When it comes to recruiting, Dixon is taking the open approach. While it may seem South Carolina could be the team to beat, he lists a bunch of schools at the top for his services.
"South Carolina, Alabama, Tennessee, NC State and Wake Forest are the schools that I like right now," Dixon said. "I like how South Carolina is playing right now. They are winning, play well and really looking good. I love how they are playing. I am waiting on Alabama to see what they do [with an offer or not]. Really though I am open. I am mostly looking at the coaching staffs, the overall programs and how I fit in. You know, all that stuff."
Stuff that's been lost in the shadows -- until now.
Youth is served
Though the Stallions will lose both Dixon and Clowney to graduation this year, there is a lot of young talent in this South Pointe program. Quarterback Tay Hicklin is quite an athlete and could end up at wide receiver or in the secondary at the next level. The same can be said for wingback Montae Crockett and Jayran Jennings. This trio has three things in common -- they are extremely fast, very athletic and very versatile.
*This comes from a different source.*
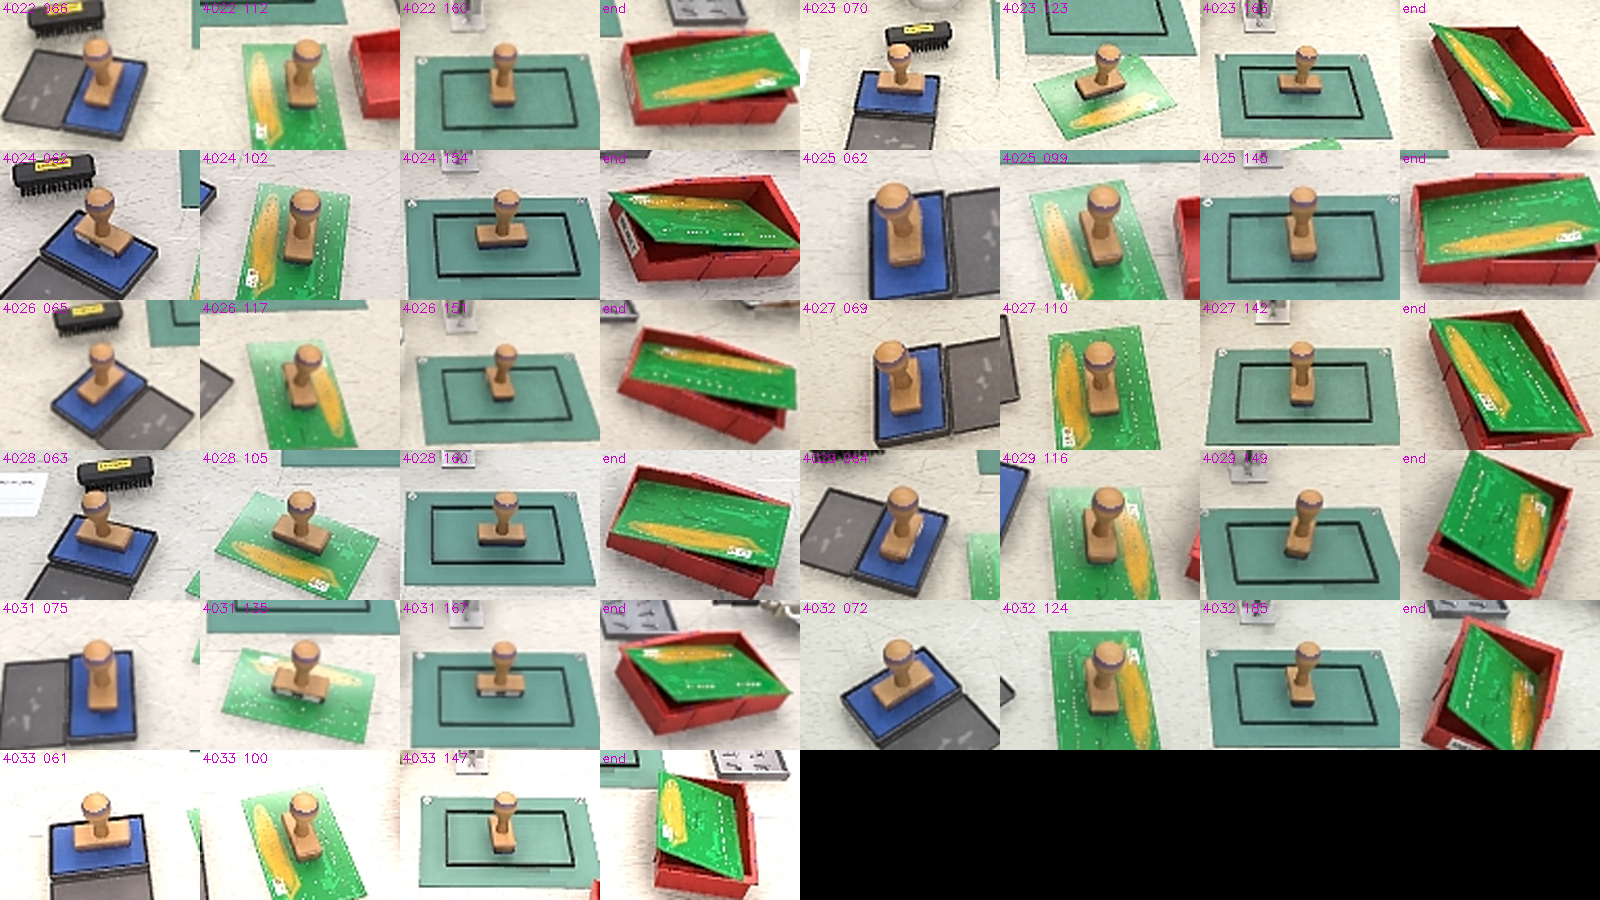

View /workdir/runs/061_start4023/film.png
Perhaps the most impressive underclassman was junior free safety Corey Neely. He's fast, physical and always seems to be around the ball. Neely also had a spectacular punt return in the first half of the Spartanburg game on which he got drilled but managed to stay on his feet and outrace the Spartanburg coverage team for a huge gain. He flipped the field position and got momentum back for his team in the process.
Sophomore cornerback Devin Person is one to watch for in the Class of 2013. Like his teammates listed above, he has speed and quickness and pretty good size for a younger player.
"Man, I am so proud of our younger guys," Carroll said. "They all played really well tonight. You can see that they have the talent. I believe next season they will be SEC/ACC caliber recruits. All of them. They each have a bright future in football."
Spartanburg's got talent
Junior quarterback Adrian Collins had a good game for the Vikings and made the plays when his team needed him. He has pretty good size and athletic ability, a good arm and throws a nice ball. He just needs more reps because he backed up Michigan's Cornelius Jones last season.
"Adrian is a pocket passer right now that will learn how to be a dual-threat quarterback," Spartanburg coach Freddie Brown said. "He's very smart and I think he has tremendous upside."
Two other seniors, Quan Fuller and Tra Kelly-Rice, also have good seasons working. Fuller, 6-2 and 194 pounds, made a beautiful touchdown grab on fourth down in overtime, twisting in the air to make an acrobatic catch while keeping his feet in bounds with a defender draped all over him. Kelly-Rice, a 6-2, 245-pound defensive lineman, was in on a lot of plays.
Maryland offensive tackle commit Stephen Grommer, had a solid night. He lined up mainly against Dixon and more than held his own. Much of the time he would down block, leaving Dixon to someone else or allowing him upfield. Grommer also showed the ability to get to the second level in a hurry. He will likely be a guard for the Terrapins.
You can go home again
Spartanburg alum Stephen Davis was in attendance. In 1991, he led the Vikings to a state championship and was the USA Today Player of the Year before signing with Auburn. He left the Tigers has the No. 4 all-time leading rusher. Davis was drafted by the Washington Redskins and played in the NFL for 10 years.